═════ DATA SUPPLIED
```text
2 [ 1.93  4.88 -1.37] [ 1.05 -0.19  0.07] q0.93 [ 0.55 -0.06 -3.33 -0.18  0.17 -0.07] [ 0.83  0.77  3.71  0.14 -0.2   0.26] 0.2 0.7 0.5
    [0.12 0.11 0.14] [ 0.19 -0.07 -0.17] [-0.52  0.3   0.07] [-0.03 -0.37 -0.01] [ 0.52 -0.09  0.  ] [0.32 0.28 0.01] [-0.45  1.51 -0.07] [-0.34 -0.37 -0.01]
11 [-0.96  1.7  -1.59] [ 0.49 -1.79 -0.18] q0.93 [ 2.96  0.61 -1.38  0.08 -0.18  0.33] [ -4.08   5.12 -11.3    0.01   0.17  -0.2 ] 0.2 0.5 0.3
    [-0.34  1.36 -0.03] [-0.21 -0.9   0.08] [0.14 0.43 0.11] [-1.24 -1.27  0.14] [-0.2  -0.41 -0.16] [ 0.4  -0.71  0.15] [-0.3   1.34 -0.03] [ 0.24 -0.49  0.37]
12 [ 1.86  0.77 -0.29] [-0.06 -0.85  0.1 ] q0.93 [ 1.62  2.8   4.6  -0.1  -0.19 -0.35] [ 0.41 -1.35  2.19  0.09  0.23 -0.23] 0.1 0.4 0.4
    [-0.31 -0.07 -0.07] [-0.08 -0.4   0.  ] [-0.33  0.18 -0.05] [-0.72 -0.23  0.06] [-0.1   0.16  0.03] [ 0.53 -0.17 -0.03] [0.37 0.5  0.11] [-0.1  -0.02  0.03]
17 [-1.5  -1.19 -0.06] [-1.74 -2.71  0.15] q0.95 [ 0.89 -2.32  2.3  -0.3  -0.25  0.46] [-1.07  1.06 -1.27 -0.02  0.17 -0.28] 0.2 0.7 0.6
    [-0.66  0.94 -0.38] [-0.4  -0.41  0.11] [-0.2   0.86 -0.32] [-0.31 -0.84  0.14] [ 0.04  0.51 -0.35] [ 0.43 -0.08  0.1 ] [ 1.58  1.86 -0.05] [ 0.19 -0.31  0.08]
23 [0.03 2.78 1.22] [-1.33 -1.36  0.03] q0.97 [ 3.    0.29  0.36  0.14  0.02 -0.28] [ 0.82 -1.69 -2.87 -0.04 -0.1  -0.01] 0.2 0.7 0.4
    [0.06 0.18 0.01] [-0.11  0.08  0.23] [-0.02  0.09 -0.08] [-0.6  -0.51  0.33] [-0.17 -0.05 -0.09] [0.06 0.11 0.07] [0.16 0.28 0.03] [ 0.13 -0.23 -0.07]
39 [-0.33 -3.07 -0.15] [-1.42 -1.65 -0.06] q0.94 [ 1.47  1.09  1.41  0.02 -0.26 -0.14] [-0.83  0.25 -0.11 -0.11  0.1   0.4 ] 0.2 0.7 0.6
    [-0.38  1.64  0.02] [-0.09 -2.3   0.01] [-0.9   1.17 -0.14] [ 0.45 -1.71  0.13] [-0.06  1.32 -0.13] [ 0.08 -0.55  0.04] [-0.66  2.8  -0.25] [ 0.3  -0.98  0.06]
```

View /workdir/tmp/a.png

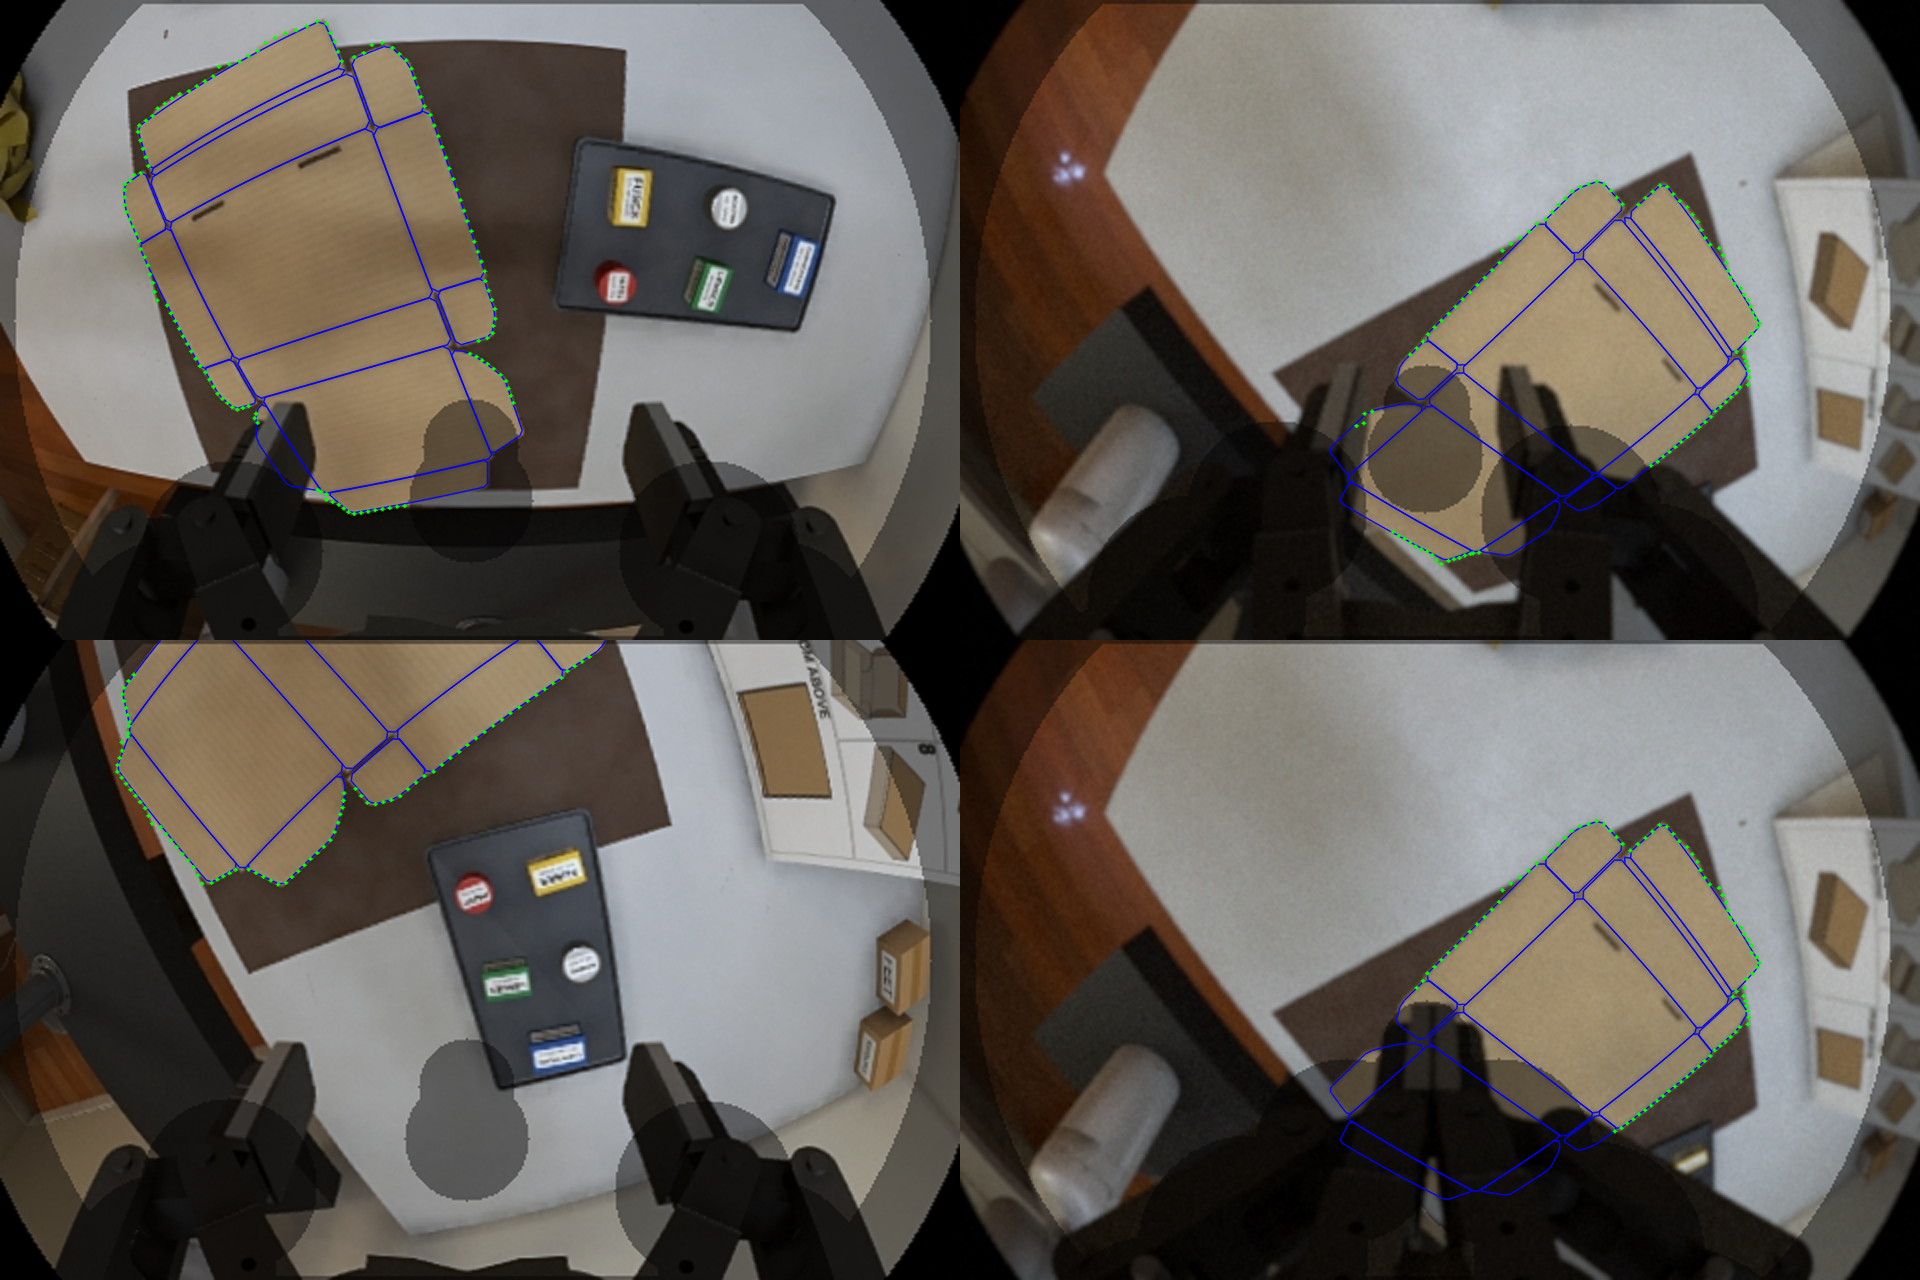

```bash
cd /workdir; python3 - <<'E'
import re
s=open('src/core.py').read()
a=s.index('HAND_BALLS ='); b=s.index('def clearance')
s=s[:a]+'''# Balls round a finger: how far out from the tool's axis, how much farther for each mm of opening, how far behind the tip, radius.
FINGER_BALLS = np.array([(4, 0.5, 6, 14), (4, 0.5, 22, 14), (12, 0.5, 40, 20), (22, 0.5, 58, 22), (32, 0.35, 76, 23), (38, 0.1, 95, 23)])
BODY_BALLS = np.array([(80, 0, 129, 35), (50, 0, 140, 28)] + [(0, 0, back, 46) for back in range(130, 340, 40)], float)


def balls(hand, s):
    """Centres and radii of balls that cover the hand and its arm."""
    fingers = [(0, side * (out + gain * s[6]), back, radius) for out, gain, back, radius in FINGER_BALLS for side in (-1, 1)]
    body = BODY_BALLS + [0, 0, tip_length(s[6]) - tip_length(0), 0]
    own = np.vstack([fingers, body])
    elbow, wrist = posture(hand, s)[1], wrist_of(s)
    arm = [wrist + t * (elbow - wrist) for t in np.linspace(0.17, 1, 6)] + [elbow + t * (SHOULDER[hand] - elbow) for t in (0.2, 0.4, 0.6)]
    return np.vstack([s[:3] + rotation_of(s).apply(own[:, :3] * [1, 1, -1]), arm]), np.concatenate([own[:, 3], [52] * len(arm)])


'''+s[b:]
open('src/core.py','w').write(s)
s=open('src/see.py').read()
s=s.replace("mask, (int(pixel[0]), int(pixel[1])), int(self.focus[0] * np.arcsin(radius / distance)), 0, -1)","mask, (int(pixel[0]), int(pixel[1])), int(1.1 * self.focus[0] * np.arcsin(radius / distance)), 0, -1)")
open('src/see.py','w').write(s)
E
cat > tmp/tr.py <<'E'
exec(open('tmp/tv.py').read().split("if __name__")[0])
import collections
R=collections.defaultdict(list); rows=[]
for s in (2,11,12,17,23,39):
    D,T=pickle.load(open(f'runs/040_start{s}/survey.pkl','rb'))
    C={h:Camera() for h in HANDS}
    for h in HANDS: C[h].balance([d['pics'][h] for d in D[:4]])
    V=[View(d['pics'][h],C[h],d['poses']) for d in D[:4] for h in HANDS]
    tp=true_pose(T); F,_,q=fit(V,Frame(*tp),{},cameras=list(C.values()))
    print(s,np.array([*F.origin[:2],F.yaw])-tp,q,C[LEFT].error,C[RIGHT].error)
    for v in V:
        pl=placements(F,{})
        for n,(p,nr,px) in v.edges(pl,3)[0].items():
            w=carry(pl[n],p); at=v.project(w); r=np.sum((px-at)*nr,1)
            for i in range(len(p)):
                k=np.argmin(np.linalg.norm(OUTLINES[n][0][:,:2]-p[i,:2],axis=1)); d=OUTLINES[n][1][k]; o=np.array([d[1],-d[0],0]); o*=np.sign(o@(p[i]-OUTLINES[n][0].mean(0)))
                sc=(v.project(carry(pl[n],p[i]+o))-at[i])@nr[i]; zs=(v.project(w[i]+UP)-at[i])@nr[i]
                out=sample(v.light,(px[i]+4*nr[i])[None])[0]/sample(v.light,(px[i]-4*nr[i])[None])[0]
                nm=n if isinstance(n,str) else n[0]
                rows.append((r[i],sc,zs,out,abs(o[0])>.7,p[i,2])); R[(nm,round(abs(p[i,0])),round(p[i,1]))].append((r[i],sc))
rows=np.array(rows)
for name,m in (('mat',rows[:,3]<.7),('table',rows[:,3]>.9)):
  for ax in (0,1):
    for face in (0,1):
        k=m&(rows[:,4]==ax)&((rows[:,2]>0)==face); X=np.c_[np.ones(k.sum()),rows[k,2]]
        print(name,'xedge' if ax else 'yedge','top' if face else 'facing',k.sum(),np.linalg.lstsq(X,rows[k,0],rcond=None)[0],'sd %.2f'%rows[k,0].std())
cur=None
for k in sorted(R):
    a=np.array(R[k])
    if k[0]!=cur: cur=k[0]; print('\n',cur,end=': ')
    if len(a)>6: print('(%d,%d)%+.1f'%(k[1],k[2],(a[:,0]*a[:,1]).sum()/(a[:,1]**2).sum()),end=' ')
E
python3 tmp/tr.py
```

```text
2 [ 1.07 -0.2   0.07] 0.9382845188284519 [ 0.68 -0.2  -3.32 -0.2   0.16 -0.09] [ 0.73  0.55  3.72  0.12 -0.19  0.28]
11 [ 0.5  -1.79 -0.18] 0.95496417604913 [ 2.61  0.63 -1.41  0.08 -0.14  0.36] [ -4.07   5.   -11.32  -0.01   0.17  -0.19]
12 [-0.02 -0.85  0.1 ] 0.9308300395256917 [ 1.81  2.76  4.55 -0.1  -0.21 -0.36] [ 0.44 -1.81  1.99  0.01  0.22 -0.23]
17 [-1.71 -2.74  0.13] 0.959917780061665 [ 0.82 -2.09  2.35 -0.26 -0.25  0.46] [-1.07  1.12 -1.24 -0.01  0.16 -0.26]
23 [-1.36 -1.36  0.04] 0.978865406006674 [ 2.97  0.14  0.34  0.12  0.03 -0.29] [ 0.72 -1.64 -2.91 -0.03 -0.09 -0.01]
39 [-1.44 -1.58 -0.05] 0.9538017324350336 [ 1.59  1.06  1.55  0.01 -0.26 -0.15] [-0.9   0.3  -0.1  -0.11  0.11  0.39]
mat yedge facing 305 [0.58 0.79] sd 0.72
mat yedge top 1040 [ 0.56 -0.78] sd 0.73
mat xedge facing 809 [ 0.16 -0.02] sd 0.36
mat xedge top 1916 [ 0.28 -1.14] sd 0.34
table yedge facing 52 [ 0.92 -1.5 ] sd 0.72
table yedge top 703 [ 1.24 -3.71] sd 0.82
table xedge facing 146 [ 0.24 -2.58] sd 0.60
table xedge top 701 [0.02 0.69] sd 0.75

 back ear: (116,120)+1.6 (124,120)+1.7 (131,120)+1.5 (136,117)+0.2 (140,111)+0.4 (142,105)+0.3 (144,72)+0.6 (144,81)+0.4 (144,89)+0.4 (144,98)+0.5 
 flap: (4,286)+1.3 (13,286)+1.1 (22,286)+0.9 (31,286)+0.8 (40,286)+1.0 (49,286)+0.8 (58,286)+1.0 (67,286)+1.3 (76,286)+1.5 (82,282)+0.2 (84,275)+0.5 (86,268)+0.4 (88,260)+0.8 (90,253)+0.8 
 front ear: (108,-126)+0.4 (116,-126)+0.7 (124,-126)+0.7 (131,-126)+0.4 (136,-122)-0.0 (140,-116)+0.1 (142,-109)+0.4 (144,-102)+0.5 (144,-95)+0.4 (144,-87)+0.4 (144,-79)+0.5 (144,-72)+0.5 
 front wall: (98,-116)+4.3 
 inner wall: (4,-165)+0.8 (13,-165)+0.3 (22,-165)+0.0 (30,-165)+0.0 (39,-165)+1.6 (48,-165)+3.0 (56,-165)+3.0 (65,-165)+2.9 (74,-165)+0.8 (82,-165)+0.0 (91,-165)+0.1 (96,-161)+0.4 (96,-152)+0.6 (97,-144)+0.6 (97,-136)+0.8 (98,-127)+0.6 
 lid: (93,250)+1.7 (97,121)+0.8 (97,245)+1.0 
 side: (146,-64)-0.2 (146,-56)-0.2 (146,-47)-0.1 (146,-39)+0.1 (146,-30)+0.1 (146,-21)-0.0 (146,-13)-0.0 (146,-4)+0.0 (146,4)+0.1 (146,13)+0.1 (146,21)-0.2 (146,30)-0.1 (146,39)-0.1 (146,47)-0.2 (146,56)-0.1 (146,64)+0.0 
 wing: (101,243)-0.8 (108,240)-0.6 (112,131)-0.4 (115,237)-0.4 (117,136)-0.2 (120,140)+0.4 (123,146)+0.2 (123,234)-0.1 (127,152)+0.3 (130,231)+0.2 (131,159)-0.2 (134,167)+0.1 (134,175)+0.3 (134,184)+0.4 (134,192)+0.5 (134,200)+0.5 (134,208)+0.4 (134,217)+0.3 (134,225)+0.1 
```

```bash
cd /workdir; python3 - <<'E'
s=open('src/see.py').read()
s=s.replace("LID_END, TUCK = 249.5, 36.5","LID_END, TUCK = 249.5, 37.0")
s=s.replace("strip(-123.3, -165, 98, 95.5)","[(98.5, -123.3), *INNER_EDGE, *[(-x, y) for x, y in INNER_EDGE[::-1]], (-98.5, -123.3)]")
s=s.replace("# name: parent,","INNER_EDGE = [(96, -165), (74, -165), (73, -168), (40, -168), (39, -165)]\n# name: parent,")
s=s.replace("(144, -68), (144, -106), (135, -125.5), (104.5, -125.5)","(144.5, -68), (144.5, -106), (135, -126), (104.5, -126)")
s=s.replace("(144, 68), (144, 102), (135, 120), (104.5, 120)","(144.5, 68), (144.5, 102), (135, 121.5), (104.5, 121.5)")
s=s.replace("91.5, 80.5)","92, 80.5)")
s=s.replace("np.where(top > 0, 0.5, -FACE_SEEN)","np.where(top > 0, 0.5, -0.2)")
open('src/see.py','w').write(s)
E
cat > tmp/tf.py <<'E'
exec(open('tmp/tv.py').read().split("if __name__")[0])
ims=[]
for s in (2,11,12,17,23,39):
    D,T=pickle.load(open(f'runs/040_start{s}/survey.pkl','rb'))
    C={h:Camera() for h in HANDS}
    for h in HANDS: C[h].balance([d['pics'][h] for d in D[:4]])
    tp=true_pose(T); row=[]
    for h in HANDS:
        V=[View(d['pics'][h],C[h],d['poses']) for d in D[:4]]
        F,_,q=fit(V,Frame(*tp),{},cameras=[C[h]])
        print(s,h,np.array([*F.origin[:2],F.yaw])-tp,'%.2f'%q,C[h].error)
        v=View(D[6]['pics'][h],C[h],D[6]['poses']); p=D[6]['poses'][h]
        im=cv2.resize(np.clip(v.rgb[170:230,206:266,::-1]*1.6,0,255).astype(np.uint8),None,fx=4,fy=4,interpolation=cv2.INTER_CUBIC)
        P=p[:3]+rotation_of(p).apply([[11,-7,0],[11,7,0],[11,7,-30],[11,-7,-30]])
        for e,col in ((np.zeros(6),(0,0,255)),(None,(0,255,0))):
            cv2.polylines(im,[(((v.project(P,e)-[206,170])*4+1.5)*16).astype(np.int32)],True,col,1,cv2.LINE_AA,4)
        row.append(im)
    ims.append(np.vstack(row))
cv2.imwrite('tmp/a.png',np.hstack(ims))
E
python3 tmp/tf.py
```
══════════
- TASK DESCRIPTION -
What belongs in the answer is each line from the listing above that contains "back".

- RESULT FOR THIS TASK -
BODY_BALLS = np.array([(80, 0, 129, 35), (50, 0, 140, 28)] + [(0, 0, back, 46) for back in range(130, 340, 40)], float)
    fingers = [(0, side * (out + gain * s[6]), back, radius) for out, gain, back, radius in FINGER_BALLS for side in (-1, 1)]
 back ear: (116,120)+1.6 (124,120)+1.7 (131,120)+1.5 (136,117)+0.2 (140,111)+0.4 (142,105)+0.3 (144,72)+0.6 (144,81)+0.4 (144,89)+0.4 (144,98)+0.5 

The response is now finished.